For teams deploying the next AI feature quarter, what practices would you recommend, and what are the key pitfalls to avoid, so they can stay focused on delivering real business value rather than chasing real business hype instead of rushing?
First, as above, great is the art of Iteration. Post early, but do it profitably – release something useful enough to gain user trust, then promote it unfairly. Every interaction brings you new data, and every piece of feedback is a new sign of training.
Second, keep a broad perspective. It's easy to get an idea of turnen around the LLM or release model, but the real innovation often comes from the way you combine technology – Retrieval, Reasoning, and Domain Logic. Customize your plan to deliver, and continuously monitor AI solutions and potential developments (see also our upcoming AI Radar).
Third, test with real people early and often. AI products live or die by how people perceive and use them. In-house demos and hands-on testing can't replace the messy, surprising installation and feedback you get from real users.
Your long-form writing (book, deep sweat) avoids hype and institutions in bringing value to organizations. What is your method of choosing topics and writing about these topics helps you to understand better?
Writing has always been my way of thinking out loud. I use it to learn, process complex ideas, and generate new ideas. I usually go with my gut and write in ways that I truly believe and have seen work in real organizations.
At the same time, in my company, we have our own “secret sauce.” Over the years, we have developed an AI-driven system to monitor new trends and innovations.

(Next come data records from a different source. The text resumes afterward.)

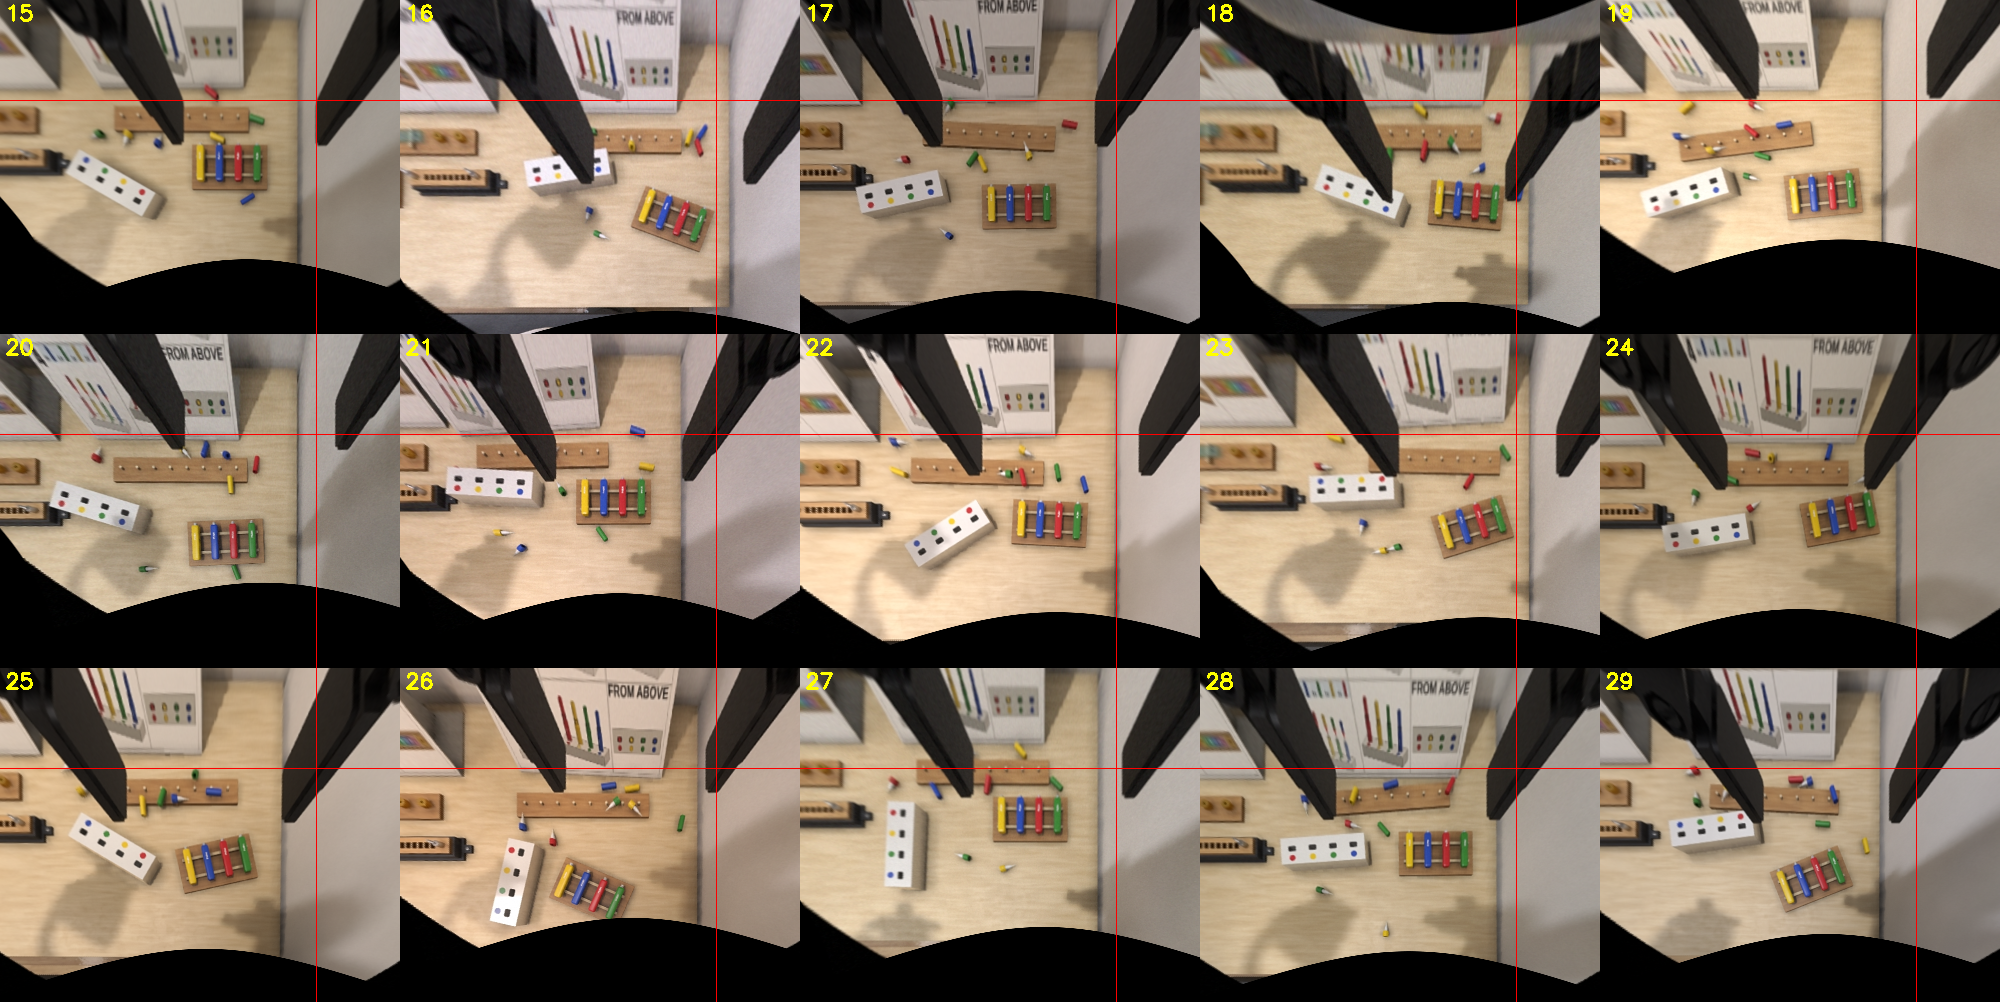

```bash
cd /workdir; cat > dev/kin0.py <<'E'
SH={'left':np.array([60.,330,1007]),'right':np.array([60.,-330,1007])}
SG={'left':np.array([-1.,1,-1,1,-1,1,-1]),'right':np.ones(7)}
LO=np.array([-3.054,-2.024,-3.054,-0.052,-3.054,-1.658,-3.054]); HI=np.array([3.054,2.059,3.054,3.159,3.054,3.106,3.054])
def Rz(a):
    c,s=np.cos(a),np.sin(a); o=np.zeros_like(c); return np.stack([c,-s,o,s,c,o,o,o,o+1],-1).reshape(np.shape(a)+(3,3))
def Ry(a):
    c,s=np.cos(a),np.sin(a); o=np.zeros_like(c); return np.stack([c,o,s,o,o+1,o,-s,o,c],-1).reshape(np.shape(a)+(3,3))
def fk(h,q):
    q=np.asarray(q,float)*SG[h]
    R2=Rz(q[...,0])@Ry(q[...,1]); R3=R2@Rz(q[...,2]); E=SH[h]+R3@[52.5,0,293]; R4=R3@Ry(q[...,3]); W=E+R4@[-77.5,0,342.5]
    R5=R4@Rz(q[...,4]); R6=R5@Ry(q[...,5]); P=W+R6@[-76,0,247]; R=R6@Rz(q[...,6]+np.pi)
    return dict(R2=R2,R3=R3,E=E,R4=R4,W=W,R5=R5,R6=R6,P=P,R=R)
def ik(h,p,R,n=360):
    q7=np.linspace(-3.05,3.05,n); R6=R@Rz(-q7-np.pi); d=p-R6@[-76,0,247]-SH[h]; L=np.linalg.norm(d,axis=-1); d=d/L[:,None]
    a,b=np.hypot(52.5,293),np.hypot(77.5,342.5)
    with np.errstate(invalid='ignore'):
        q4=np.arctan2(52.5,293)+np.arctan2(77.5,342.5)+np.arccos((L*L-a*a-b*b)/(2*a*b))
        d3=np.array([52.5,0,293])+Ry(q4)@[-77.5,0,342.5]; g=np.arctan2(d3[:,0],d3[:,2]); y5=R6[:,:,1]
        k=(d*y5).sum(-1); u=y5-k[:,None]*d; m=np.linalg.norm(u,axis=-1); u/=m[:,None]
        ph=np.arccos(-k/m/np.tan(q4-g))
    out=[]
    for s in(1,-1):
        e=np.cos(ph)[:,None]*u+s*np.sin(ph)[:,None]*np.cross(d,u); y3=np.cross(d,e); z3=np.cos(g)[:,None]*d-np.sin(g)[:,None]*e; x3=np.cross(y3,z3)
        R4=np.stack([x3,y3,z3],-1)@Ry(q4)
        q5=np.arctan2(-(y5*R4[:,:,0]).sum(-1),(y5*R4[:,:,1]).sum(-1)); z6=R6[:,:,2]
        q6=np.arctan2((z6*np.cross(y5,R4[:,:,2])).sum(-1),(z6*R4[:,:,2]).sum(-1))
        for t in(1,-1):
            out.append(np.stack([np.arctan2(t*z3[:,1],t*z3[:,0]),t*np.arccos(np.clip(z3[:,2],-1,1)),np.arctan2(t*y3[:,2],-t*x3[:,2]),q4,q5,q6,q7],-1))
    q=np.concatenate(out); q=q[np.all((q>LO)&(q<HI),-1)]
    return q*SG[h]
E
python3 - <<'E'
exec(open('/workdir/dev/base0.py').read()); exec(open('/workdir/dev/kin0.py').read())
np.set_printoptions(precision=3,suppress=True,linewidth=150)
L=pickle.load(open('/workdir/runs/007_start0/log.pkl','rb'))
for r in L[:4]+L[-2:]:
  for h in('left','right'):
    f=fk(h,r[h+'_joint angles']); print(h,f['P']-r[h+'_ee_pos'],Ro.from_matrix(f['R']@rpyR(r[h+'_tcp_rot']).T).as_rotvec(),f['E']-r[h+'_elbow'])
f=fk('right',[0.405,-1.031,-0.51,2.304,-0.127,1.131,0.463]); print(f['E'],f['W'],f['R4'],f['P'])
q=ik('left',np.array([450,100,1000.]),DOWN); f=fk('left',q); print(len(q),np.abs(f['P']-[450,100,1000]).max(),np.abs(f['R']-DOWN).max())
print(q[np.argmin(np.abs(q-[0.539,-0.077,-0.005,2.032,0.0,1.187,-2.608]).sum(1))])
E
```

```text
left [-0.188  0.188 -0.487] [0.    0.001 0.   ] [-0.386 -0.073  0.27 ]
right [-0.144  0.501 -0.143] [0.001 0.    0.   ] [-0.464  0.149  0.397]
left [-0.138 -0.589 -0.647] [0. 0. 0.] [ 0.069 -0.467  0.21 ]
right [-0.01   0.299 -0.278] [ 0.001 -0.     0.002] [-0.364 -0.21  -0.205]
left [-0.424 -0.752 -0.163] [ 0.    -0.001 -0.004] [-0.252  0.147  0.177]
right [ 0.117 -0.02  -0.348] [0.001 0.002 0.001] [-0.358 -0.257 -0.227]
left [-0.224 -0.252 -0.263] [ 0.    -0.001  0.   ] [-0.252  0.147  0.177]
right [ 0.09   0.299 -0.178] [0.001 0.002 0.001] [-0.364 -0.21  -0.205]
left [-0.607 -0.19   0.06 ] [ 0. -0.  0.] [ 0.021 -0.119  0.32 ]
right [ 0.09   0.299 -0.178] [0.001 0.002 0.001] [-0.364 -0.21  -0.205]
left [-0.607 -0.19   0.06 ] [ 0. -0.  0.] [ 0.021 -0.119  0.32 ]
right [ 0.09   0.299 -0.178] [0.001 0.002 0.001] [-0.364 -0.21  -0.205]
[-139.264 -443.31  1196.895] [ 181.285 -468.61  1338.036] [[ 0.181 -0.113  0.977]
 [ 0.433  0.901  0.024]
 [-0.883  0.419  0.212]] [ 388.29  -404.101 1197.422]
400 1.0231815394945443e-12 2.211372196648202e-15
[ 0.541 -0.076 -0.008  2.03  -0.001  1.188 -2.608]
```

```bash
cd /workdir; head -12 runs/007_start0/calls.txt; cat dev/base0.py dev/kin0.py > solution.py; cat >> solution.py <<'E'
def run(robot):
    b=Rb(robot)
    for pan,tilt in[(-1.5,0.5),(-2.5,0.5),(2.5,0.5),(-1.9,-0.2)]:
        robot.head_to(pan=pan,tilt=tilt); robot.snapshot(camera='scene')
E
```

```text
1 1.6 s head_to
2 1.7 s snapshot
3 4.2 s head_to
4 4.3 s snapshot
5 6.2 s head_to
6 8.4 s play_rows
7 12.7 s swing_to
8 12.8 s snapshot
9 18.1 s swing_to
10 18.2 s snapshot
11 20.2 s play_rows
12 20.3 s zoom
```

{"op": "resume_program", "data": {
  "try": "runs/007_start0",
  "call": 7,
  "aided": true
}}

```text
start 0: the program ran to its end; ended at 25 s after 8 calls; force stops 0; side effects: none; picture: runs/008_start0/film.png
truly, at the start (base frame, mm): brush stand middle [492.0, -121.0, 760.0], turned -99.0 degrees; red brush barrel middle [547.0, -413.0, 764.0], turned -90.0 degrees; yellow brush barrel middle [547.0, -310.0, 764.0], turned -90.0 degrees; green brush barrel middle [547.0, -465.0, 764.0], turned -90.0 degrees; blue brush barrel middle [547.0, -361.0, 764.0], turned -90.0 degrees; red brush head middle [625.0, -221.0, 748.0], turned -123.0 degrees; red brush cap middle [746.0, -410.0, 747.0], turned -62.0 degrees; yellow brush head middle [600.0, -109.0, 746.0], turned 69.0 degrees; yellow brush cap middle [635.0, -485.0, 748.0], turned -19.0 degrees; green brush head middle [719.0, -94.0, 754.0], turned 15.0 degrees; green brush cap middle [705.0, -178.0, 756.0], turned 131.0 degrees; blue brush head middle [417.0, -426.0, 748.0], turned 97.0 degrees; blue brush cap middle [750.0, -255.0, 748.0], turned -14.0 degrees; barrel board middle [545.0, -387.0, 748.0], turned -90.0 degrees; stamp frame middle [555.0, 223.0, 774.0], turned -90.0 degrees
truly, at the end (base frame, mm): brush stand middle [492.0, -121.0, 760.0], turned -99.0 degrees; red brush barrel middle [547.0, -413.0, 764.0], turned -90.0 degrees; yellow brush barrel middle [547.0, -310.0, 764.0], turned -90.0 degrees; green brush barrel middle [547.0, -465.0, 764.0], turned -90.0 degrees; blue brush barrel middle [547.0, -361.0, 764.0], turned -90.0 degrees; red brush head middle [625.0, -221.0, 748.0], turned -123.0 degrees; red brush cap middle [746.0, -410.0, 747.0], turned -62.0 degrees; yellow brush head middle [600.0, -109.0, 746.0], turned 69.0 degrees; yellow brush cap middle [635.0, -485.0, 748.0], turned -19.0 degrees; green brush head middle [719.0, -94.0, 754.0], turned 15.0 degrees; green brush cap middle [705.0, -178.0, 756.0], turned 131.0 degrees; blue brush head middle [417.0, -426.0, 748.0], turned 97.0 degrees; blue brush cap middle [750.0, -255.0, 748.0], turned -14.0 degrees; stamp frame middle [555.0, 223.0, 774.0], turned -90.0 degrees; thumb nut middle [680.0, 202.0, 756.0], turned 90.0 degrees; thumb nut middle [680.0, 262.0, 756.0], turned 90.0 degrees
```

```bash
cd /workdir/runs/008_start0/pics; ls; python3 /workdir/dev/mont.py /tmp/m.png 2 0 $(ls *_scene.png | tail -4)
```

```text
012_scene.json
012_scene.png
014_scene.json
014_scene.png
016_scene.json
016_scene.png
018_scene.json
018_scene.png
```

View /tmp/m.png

We serve a few select customers in industries such as aerospace and finance, but of course, we also use it for our own purposes. That combination of data and intuition helps me see topics that are relevant now and may be more important in some months, but also two or three years down the line.
For example, at the beginning of 2025, we published a report on the state of the AI business, and almost all the predictions from it have been carried forward like the whole year. So, while my writing is accurate and personal, it is put into evidence.